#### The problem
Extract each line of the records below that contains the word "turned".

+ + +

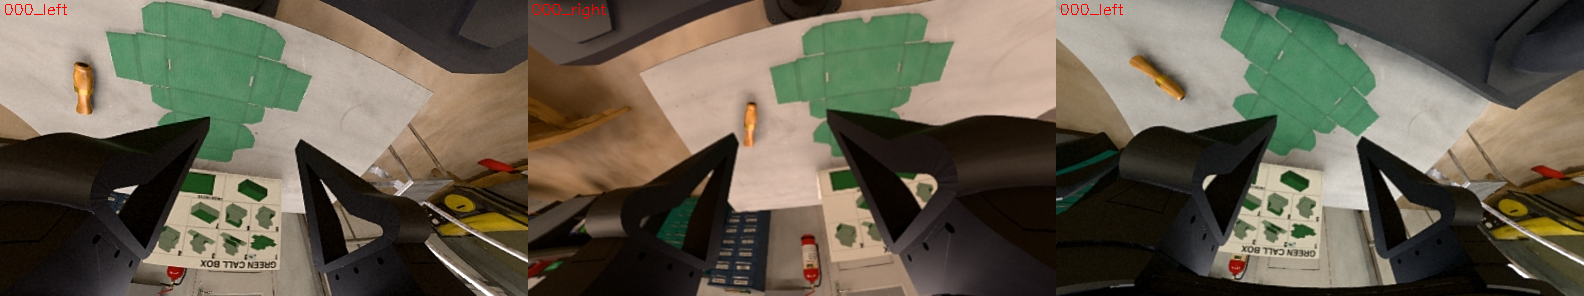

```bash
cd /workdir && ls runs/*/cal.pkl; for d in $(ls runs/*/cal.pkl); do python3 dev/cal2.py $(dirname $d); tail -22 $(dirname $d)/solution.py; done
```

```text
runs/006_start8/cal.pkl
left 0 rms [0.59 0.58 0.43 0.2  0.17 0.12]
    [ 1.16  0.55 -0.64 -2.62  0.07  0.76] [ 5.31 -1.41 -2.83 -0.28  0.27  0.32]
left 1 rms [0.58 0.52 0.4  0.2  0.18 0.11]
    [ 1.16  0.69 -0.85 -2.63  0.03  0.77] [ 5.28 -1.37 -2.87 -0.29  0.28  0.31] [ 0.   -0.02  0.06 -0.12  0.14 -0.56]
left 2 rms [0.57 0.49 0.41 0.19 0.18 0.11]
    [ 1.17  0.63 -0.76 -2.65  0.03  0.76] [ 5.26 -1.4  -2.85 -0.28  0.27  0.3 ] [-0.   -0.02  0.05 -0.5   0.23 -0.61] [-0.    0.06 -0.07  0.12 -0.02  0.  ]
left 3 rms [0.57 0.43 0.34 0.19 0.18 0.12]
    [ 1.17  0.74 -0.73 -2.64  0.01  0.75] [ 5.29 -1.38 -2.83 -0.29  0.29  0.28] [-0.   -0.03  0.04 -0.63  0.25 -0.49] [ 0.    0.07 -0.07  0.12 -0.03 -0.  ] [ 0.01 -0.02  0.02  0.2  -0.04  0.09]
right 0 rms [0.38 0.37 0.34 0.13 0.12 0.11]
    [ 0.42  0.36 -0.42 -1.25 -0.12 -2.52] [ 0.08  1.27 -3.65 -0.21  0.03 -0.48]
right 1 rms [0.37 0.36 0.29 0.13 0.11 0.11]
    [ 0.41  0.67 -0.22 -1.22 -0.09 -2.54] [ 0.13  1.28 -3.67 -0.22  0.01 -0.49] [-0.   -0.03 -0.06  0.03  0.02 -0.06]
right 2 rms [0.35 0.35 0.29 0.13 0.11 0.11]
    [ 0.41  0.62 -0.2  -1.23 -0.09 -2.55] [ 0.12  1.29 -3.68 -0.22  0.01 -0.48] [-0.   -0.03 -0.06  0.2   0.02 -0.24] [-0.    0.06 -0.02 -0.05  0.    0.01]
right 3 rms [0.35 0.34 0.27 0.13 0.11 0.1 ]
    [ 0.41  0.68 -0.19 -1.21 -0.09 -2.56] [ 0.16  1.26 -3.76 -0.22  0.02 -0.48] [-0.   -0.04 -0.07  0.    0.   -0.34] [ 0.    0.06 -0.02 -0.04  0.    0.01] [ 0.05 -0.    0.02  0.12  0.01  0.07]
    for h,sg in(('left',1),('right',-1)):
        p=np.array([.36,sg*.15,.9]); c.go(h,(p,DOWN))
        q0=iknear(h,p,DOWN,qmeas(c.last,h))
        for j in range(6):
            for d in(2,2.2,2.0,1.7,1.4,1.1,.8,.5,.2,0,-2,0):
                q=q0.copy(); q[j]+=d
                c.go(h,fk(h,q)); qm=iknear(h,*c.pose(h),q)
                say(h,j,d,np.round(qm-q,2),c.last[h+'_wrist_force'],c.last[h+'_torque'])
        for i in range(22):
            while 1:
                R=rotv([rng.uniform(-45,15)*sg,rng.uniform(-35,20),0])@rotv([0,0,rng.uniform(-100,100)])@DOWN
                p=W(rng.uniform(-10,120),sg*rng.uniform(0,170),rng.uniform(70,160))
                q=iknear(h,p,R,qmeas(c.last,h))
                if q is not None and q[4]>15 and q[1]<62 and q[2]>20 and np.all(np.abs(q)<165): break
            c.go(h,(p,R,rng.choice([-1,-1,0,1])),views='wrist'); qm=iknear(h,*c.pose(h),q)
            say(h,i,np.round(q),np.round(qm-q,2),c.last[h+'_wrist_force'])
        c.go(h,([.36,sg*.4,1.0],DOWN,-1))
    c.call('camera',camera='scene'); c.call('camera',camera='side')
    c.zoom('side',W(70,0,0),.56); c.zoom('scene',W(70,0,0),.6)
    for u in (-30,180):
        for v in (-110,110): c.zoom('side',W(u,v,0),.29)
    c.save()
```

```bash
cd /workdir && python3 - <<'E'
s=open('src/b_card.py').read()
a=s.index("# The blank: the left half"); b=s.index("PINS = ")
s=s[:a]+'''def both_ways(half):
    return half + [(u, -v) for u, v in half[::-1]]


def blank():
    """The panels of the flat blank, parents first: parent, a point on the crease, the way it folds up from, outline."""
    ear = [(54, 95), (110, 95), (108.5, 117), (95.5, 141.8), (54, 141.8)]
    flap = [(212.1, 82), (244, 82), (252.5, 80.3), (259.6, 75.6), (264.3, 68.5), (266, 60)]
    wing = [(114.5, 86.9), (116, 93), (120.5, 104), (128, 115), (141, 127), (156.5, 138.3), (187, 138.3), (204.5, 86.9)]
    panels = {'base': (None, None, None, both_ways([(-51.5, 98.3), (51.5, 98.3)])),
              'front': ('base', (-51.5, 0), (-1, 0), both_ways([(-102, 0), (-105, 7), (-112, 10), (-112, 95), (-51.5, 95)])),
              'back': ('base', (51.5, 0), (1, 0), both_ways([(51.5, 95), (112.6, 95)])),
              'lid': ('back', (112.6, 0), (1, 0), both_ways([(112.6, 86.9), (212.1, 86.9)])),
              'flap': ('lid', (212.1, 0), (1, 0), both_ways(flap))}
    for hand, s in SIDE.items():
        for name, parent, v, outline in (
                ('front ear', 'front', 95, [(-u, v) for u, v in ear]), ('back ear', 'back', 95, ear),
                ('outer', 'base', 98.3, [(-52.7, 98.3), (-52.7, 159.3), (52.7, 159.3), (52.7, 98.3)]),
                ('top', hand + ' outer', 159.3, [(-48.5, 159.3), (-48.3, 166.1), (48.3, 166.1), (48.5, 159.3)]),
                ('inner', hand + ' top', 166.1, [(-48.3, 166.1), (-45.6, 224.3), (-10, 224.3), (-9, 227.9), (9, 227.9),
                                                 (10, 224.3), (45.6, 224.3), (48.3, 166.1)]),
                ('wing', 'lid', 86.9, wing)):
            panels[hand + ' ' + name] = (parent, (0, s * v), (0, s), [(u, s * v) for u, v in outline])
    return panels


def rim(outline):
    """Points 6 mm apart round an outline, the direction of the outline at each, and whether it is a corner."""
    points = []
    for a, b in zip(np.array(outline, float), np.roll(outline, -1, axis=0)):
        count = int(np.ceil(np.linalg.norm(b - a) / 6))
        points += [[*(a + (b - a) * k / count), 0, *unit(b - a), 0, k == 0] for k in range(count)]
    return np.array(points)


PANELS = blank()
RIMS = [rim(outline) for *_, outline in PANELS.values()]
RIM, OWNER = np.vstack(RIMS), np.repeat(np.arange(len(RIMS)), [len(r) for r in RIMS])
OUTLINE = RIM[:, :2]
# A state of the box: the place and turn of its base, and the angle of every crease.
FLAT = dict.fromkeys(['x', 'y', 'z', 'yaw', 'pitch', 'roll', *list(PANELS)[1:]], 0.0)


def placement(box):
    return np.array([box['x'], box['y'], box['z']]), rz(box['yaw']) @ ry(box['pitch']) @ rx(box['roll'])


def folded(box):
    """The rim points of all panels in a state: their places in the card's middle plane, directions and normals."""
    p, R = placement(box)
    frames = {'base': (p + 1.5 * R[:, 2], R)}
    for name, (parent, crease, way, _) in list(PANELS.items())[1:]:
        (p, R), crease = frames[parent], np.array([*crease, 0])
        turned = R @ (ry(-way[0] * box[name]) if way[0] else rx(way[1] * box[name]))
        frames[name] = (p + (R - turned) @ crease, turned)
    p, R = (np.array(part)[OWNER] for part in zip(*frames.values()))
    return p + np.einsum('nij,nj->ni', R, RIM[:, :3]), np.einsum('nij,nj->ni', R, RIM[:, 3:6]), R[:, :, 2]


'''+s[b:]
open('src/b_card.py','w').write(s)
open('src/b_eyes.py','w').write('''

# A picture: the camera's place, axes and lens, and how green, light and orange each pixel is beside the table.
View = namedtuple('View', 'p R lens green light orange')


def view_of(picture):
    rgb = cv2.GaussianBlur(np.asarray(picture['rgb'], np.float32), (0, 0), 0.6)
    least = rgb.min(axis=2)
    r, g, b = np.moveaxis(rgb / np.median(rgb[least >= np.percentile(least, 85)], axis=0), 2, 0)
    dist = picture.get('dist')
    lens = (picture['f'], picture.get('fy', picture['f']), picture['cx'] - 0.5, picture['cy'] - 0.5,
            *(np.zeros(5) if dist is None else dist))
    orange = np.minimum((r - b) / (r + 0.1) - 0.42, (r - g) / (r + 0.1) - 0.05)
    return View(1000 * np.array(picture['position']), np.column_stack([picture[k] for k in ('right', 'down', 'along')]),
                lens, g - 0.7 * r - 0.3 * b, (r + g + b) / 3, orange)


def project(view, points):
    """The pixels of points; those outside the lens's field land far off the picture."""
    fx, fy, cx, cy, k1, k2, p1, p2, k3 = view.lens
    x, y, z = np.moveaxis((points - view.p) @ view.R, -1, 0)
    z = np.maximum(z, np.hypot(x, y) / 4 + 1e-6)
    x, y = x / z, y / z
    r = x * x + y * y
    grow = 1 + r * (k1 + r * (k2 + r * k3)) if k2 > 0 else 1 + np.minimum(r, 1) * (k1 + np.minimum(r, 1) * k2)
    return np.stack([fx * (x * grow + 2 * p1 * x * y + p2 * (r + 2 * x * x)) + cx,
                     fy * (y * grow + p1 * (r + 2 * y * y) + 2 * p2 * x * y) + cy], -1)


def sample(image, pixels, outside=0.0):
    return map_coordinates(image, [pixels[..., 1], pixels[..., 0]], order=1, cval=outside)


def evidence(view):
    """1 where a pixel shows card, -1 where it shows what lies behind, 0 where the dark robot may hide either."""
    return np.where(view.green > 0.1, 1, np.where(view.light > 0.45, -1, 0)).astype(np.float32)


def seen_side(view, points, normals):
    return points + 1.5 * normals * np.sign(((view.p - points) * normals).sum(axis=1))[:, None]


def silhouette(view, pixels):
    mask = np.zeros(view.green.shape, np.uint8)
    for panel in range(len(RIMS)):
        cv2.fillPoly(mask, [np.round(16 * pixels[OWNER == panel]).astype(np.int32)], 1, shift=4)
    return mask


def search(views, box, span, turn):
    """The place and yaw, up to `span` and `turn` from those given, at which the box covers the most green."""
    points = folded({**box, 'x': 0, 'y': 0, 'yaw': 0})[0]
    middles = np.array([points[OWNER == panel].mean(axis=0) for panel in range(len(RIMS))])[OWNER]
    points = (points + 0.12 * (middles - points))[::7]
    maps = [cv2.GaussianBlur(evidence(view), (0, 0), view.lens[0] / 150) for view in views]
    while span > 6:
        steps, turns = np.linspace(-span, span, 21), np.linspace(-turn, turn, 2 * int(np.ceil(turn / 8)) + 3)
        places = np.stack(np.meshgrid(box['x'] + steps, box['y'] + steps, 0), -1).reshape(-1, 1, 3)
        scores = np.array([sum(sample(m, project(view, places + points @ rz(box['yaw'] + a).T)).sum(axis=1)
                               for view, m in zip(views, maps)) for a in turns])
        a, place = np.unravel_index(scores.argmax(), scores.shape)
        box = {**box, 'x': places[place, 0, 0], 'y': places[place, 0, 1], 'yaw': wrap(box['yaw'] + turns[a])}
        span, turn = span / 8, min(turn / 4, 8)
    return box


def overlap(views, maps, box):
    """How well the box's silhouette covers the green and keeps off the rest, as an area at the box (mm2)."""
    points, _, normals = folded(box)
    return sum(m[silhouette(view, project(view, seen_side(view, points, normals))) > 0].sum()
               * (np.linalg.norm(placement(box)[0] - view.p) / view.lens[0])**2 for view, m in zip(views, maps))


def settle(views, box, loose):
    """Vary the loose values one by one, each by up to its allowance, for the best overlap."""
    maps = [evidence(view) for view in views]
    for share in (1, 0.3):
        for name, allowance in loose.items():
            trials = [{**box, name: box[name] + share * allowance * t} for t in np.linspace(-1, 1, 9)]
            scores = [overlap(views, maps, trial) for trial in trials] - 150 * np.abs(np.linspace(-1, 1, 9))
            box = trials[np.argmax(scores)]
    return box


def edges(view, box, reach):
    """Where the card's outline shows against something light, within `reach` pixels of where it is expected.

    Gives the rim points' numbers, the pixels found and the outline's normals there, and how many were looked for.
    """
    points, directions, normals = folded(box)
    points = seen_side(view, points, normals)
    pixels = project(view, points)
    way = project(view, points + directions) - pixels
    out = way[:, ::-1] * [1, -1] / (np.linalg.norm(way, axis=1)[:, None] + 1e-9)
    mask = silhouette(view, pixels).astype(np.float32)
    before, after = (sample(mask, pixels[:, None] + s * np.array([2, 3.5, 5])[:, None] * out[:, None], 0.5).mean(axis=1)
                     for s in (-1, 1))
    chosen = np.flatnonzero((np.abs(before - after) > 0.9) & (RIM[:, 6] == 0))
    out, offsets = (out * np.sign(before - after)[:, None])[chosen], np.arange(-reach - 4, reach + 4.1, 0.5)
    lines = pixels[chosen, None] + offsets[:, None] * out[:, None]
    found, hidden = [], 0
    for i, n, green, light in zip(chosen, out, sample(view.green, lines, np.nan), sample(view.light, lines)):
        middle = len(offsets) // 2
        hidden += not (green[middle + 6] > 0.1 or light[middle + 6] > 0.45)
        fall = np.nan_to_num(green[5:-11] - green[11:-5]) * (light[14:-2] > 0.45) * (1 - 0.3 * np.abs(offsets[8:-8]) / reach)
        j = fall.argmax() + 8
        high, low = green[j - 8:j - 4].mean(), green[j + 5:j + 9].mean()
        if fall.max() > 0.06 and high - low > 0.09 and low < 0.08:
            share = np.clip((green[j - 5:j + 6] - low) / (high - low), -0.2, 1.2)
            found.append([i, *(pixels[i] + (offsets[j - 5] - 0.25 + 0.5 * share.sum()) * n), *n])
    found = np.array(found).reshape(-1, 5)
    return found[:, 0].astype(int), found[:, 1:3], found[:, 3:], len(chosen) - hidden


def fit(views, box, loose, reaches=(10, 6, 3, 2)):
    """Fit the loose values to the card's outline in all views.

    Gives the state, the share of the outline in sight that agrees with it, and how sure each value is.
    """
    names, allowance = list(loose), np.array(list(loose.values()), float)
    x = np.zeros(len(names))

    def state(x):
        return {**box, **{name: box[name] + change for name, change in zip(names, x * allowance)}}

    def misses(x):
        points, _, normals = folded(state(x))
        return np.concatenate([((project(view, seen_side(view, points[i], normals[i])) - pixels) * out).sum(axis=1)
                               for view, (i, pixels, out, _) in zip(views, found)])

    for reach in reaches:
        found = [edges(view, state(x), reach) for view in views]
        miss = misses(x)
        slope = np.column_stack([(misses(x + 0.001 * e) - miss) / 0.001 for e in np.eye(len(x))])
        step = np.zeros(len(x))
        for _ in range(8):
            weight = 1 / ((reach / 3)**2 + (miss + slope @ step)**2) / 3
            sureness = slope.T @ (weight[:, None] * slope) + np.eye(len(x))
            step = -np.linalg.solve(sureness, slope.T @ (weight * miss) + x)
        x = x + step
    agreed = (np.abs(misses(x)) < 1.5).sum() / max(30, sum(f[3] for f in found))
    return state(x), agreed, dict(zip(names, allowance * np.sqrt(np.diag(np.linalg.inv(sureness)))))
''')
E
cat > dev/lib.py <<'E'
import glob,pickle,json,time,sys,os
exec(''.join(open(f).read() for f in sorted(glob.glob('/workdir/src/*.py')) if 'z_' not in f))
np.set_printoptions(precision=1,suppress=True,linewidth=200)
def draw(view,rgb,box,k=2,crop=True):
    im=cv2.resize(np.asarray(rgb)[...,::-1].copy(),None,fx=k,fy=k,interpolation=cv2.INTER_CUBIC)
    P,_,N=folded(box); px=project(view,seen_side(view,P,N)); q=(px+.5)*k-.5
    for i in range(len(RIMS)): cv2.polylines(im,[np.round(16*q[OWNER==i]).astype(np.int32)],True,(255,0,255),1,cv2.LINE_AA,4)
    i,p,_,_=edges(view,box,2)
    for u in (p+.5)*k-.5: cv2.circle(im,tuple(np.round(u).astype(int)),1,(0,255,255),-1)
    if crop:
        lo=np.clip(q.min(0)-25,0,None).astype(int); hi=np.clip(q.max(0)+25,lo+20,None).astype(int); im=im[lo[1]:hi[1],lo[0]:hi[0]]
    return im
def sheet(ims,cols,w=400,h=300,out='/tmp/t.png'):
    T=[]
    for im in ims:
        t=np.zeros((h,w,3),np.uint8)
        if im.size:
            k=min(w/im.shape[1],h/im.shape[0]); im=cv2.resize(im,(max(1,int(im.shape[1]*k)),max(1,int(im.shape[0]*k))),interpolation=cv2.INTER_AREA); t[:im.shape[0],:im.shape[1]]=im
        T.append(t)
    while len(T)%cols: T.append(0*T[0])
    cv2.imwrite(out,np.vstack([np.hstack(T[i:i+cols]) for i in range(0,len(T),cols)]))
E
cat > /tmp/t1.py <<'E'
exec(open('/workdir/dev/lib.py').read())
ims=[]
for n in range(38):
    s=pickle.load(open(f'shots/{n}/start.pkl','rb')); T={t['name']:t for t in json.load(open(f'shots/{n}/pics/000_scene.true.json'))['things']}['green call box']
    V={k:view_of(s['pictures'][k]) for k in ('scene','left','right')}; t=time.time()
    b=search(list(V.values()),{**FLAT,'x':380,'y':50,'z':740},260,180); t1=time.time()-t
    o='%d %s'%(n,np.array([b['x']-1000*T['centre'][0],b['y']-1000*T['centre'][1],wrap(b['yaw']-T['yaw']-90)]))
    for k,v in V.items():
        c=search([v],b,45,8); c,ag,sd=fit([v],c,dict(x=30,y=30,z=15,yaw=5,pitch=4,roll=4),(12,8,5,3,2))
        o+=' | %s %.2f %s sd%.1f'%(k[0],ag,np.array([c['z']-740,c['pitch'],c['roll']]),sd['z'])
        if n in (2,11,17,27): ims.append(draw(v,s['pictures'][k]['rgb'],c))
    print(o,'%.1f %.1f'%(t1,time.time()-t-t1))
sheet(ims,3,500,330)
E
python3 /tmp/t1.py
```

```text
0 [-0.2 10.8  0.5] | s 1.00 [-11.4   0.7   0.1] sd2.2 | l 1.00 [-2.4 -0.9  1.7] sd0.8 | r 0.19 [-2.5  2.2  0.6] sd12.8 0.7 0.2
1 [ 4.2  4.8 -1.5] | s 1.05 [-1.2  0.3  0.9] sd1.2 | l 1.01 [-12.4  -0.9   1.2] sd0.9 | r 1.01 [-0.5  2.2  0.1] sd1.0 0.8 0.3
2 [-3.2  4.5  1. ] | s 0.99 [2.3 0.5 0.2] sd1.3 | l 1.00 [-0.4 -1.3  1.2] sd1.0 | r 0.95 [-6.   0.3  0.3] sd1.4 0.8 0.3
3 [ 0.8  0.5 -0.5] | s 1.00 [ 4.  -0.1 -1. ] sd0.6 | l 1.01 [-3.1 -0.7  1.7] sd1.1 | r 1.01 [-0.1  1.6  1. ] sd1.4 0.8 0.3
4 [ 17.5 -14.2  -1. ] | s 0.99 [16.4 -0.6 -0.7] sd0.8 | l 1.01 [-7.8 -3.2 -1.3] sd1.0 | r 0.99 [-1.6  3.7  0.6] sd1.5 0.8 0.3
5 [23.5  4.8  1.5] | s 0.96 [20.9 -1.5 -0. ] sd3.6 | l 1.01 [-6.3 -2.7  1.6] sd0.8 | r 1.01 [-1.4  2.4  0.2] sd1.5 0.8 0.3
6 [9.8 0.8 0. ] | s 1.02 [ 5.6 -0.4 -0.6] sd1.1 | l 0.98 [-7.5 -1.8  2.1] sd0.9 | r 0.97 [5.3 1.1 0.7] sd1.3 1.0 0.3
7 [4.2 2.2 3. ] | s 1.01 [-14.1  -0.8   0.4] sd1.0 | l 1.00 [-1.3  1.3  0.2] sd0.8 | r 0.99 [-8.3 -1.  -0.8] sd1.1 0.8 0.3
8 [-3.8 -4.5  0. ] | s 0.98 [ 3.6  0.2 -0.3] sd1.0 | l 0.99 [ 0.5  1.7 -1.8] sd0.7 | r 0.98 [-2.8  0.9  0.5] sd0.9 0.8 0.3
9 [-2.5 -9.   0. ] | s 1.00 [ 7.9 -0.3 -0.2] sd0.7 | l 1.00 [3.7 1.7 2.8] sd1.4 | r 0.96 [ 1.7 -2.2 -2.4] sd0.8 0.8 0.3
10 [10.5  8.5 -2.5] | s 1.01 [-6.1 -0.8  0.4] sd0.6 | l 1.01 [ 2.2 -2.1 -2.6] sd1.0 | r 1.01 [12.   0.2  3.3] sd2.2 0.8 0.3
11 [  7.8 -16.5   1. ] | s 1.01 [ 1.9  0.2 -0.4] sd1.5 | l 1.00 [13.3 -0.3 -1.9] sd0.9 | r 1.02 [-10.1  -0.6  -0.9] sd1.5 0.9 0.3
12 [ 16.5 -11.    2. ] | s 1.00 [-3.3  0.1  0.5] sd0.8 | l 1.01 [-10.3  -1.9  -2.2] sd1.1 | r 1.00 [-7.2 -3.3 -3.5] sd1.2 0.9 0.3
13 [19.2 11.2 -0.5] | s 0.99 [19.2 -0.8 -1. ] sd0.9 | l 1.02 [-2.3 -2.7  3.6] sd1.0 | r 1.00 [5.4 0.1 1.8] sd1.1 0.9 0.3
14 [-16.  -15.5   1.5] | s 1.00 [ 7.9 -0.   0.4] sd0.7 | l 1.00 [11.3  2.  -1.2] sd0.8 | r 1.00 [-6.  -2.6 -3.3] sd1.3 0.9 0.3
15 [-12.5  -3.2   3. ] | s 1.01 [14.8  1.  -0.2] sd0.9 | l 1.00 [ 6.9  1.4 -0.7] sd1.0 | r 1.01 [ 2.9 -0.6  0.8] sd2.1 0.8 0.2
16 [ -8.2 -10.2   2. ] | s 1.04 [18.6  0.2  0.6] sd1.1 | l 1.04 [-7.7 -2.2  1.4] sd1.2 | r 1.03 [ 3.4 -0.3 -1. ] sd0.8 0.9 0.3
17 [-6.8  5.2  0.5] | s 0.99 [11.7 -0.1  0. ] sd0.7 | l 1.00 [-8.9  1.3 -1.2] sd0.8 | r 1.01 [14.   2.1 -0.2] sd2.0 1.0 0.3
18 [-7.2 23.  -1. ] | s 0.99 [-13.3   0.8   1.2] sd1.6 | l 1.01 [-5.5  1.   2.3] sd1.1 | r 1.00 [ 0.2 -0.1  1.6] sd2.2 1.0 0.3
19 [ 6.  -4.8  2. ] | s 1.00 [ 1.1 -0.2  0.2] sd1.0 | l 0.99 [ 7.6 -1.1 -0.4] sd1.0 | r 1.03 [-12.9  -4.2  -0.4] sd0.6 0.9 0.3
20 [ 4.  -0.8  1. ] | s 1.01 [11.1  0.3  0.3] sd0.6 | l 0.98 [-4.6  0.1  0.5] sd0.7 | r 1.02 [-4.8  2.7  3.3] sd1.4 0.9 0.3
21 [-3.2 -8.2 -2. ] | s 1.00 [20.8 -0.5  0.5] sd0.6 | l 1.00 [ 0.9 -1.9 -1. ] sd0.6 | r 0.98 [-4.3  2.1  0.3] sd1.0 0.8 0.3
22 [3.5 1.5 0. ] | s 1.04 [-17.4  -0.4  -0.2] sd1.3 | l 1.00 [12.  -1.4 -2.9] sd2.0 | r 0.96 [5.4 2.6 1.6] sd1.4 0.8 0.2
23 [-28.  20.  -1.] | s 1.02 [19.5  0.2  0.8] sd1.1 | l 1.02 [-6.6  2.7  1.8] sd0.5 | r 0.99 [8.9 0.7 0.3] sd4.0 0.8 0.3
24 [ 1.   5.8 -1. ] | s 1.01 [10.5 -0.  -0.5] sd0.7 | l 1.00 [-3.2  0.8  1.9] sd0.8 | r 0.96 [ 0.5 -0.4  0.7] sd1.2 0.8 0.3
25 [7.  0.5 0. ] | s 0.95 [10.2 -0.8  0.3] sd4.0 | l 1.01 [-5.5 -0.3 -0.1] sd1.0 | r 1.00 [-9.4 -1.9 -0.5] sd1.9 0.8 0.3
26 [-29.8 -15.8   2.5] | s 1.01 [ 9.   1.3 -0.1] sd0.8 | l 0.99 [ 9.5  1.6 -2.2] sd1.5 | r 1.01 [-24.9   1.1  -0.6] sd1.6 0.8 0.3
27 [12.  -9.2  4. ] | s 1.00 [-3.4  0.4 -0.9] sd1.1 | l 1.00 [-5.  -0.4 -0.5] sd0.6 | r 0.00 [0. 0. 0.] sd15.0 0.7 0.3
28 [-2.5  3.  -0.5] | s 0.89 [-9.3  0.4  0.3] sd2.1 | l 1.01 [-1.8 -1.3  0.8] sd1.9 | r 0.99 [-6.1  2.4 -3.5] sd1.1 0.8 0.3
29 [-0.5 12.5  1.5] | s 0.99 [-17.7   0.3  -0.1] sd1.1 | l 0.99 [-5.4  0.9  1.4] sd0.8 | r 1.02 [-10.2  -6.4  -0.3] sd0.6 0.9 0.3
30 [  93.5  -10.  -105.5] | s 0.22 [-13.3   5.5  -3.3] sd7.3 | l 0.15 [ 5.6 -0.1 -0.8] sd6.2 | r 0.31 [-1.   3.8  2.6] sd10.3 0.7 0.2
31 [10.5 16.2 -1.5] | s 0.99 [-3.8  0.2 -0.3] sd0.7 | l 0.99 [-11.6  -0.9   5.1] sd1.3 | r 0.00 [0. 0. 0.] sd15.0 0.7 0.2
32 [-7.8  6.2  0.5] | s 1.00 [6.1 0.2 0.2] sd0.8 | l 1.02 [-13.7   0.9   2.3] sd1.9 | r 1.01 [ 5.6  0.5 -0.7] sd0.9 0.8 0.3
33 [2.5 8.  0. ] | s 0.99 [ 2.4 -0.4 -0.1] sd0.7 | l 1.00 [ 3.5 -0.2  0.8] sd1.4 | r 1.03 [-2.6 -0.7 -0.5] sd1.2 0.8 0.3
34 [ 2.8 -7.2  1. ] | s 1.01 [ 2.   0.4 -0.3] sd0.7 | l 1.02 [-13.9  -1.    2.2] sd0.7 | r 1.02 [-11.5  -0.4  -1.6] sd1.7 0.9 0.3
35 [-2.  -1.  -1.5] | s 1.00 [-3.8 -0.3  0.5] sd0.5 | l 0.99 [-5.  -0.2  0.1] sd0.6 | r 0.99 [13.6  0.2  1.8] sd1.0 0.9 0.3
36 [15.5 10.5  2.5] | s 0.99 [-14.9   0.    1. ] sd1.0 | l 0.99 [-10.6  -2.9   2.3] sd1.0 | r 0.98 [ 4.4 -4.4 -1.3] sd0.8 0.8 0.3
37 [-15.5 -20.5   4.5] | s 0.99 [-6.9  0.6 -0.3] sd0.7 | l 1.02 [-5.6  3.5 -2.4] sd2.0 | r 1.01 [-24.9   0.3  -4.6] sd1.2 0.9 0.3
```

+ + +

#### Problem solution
        turned = R @ (ry(-way[0] * box[name]) if way[0] else rx(way[1] * box[name]))
        frames[name] = (p + (R - turned) @ crease, turned)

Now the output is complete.